You are looking at a rare Chokwe bird trap from Angola, held in the collection of the Horniman Museum in London (info). It is made from a soft wood for the frame, and strips of cane for the bars. Such a trap was composed of two compartments: the upper, with the deadfall lid (weighted with lumps of gum) and seed bait, and the lower, divided from upper by bars and provided with perch (where the live decoy bird would be).
The Chokwe expert Marie-Louise Bastin wrote about these dead-fall traps in 1961:
The Chokwe like to hear birds sing. So they keep the kasakala canary (Serinus mozambicus), a delicious singer, as a cagebird. The little cage, called cisakala (pl. yisakala) is rectangular, of vegetable matter, consisting of a frame and a fine interlocking lattice. They hang the cage with the little Mozambique canary in the shade among the trees, near houses, and feed it with its favourite seeds; on journeys they take it with them as a cheerful companion.

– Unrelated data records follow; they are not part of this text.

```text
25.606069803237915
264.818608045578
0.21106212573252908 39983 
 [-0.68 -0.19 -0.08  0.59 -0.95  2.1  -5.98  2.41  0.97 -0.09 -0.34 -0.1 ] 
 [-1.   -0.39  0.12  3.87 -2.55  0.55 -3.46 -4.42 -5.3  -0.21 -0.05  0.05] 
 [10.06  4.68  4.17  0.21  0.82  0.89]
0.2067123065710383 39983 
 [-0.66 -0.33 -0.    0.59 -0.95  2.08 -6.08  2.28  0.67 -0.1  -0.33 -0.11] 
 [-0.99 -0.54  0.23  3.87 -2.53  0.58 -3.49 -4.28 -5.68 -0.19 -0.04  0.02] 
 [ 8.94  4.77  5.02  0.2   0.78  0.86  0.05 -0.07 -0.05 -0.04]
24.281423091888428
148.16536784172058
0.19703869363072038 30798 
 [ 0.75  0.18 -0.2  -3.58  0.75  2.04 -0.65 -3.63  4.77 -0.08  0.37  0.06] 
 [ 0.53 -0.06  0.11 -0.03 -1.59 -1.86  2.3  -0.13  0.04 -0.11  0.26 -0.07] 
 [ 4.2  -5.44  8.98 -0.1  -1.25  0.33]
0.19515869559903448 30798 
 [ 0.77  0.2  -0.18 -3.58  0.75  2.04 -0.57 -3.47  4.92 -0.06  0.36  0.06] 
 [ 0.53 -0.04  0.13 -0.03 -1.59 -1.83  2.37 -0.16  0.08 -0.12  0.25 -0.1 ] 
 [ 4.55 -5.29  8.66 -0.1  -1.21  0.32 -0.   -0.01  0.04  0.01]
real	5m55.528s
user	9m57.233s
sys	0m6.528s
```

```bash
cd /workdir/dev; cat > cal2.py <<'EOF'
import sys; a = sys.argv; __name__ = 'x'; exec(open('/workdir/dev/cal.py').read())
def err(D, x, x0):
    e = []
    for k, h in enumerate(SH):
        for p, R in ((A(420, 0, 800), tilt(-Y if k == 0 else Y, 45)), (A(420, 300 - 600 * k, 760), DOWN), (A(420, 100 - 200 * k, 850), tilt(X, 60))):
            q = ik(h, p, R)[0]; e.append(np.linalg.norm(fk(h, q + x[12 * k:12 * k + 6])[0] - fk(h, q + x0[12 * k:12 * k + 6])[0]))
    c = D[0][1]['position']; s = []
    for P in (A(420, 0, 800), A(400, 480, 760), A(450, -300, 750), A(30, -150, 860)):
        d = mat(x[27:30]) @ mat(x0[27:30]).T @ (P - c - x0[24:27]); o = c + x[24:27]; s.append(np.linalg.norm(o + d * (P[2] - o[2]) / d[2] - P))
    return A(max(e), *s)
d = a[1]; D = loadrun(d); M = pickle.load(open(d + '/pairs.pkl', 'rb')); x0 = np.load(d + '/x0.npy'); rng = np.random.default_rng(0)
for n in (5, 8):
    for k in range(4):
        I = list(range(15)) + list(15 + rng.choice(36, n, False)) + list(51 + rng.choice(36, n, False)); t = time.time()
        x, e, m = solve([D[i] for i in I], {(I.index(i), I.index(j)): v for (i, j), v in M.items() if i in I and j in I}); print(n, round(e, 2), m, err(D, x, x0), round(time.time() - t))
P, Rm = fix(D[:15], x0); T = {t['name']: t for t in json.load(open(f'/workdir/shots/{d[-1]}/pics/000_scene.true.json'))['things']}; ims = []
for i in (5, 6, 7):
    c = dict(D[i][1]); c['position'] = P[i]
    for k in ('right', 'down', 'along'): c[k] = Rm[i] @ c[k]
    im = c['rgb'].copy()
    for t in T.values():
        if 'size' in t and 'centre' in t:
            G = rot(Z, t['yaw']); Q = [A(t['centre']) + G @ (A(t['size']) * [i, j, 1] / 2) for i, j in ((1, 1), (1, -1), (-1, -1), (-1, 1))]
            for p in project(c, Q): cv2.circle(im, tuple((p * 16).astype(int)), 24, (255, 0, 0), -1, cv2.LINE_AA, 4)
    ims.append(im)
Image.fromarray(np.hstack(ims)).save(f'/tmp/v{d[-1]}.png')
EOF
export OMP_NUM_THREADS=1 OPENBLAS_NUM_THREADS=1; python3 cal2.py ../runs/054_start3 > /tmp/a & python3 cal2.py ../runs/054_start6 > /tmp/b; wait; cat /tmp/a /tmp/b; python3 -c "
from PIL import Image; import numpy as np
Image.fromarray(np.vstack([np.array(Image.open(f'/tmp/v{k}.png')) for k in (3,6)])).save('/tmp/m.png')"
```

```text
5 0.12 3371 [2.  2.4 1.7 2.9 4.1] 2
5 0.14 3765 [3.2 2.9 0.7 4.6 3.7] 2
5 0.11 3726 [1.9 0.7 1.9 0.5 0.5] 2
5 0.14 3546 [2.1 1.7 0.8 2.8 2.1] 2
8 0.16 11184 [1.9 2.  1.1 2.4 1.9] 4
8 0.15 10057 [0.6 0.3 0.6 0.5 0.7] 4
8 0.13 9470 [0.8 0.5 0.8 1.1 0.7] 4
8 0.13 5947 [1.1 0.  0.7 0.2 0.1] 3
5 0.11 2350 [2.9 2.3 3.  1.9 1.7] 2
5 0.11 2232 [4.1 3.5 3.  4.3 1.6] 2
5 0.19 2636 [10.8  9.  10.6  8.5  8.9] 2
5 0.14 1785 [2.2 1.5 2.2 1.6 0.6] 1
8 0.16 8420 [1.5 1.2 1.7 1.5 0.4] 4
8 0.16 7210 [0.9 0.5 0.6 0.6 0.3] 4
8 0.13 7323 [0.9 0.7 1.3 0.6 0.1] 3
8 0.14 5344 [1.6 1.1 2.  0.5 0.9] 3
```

All this was related by explorers during the last century, starting with Livingstone in 1873. It is thus that the most widespread Chokwe decorative motif is called maswi a yisakala, “net of cages”: a drawing with symmetrically crossing parallel lines, usually forming a diamond shape or adjacent diamonds. Maswi a yisakala is also the name given to a seed-like keloid tattoo which decorates men’s and women’s skins, in the form of a fine checkered embroidery (Bastin 1961, IV.c.d.7).
Below two examples of this motif. I’m sure you can easily find others yourself and hopefully will never look the same again at such decorations. As always in African art, everything refers to something, and we can only do our best to decipher these visual clues as good as we can.
Thanks to Guy van Rijn for the tip!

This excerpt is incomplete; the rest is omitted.